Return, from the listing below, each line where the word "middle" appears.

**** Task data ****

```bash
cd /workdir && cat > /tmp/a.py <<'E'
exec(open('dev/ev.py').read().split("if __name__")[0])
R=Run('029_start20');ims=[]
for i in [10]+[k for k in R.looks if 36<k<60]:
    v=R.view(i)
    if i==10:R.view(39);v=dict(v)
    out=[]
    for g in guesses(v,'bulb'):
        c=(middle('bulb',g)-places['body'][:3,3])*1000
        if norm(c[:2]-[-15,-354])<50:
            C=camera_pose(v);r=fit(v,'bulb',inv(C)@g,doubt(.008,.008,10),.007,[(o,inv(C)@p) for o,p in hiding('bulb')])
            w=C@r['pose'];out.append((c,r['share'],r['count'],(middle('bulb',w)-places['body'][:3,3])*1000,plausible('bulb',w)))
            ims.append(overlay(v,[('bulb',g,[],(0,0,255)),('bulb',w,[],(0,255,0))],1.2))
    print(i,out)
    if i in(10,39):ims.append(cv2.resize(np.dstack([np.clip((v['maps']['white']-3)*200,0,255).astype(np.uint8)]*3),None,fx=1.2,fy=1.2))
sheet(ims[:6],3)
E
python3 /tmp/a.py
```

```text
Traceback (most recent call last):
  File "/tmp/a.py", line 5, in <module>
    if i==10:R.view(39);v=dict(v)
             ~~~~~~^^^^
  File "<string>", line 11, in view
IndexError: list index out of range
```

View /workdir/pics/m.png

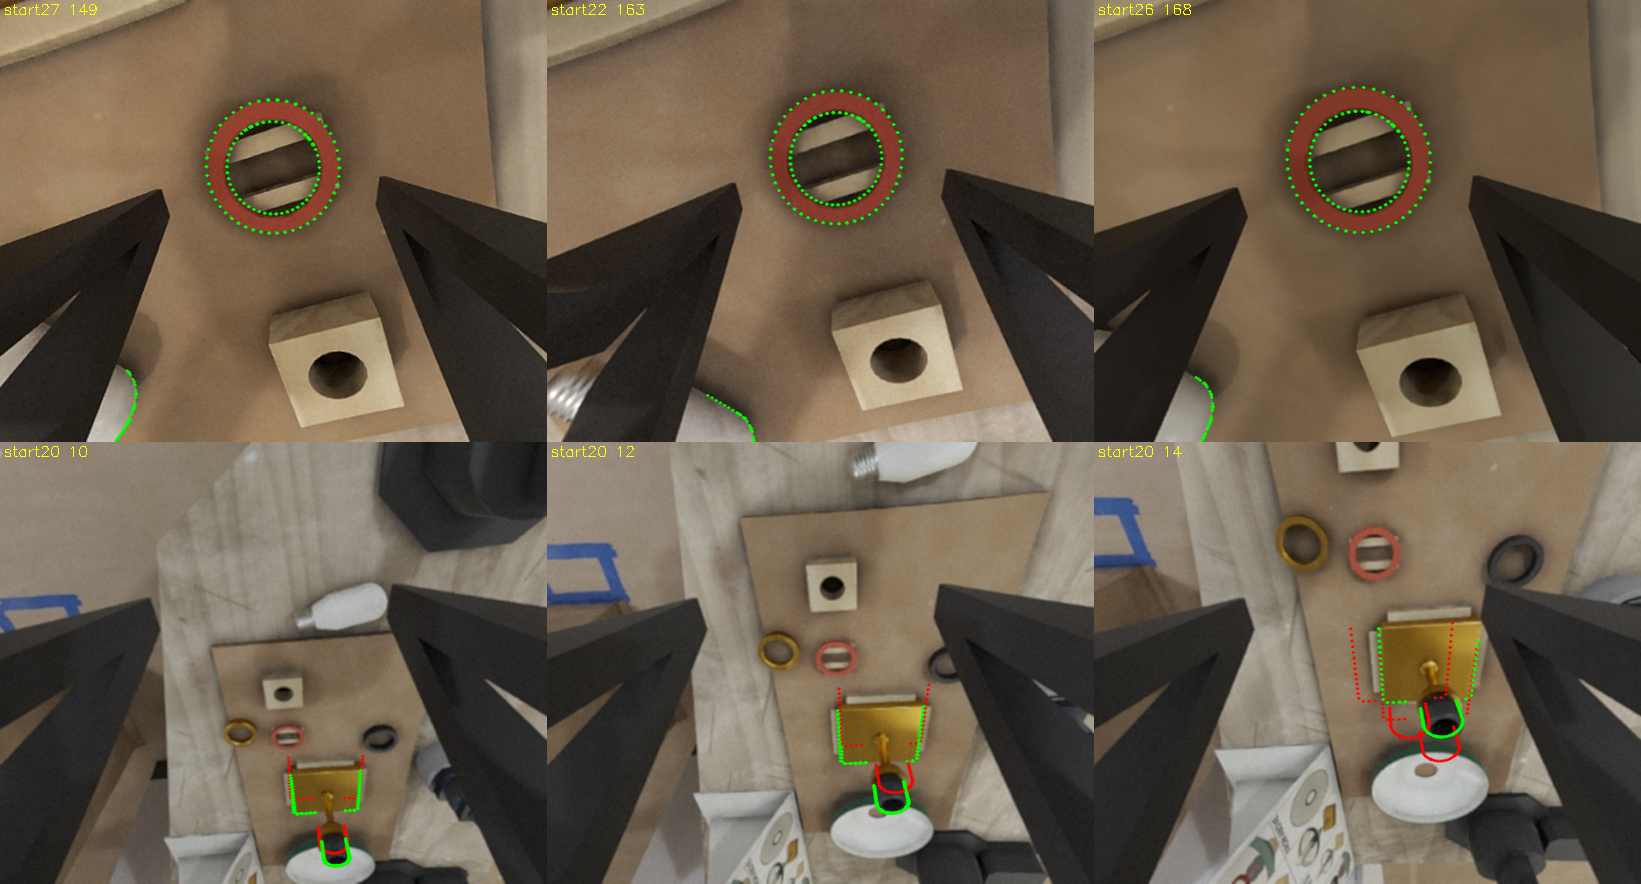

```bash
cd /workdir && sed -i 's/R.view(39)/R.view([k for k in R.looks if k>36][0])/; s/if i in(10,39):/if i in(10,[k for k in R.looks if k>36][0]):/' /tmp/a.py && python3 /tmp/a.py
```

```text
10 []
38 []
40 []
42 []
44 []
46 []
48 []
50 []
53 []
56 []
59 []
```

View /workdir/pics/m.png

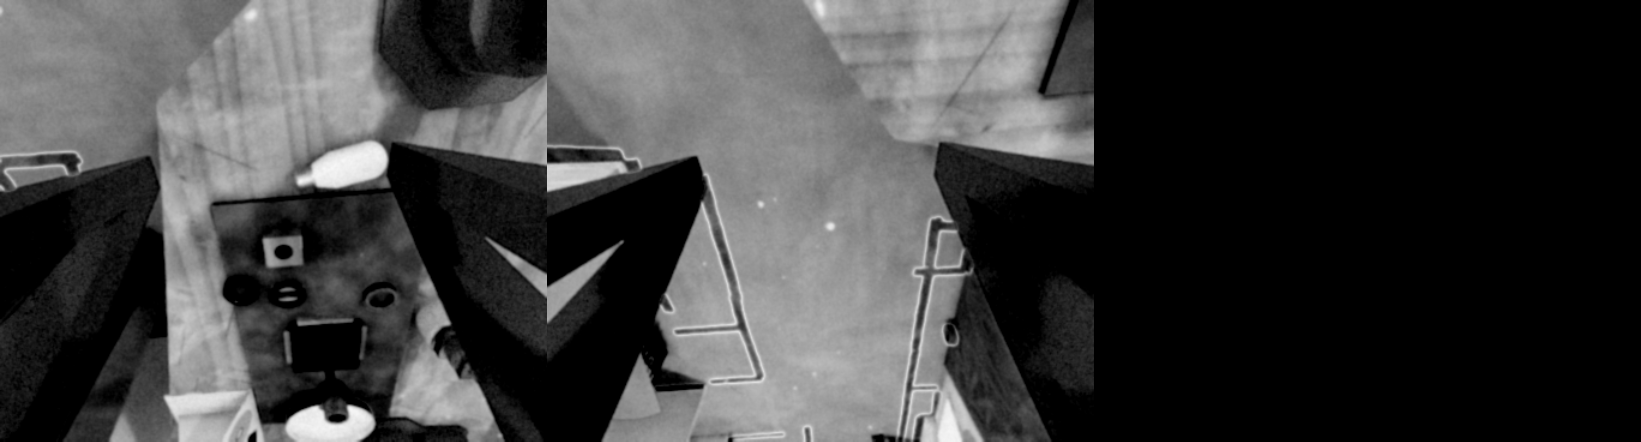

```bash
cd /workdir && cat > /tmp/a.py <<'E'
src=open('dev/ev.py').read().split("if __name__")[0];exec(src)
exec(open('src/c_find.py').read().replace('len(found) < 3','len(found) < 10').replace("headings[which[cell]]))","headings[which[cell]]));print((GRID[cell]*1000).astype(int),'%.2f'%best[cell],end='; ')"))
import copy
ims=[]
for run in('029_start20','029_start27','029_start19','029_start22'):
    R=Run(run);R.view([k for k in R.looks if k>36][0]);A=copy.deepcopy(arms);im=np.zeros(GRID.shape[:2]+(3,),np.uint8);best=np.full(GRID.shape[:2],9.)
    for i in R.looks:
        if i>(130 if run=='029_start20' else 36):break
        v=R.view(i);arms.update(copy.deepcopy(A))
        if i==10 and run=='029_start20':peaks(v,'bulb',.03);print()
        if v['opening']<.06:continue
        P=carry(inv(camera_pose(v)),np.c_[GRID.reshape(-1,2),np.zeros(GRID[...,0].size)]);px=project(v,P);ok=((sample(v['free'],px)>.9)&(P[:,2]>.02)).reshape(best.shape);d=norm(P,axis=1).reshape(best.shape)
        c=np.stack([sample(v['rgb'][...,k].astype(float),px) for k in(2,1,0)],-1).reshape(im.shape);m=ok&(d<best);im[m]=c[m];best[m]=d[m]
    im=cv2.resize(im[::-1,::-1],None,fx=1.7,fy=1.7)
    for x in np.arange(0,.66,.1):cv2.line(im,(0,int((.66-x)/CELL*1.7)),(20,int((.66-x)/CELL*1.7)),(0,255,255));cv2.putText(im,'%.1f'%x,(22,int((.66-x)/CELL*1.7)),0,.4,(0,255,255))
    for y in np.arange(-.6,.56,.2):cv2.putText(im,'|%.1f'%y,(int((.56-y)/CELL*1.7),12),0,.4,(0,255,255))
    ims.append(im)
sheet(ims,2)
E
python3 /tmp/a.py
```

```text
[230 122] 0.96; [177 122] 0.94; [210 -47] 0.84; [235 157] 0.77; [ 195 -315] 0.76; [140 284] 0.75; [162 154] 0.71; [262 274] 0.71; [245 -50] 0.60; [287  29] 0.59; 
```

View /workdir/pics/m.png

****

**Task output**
        c=(middle('bulb',g)-places['body'][:3,3])*1000
            w=C@r['pose'];out.append((c,r['share'],r['count'],(middle('bulb',w)-places['body'][:3,3])*1000,plausible('bulb',w)))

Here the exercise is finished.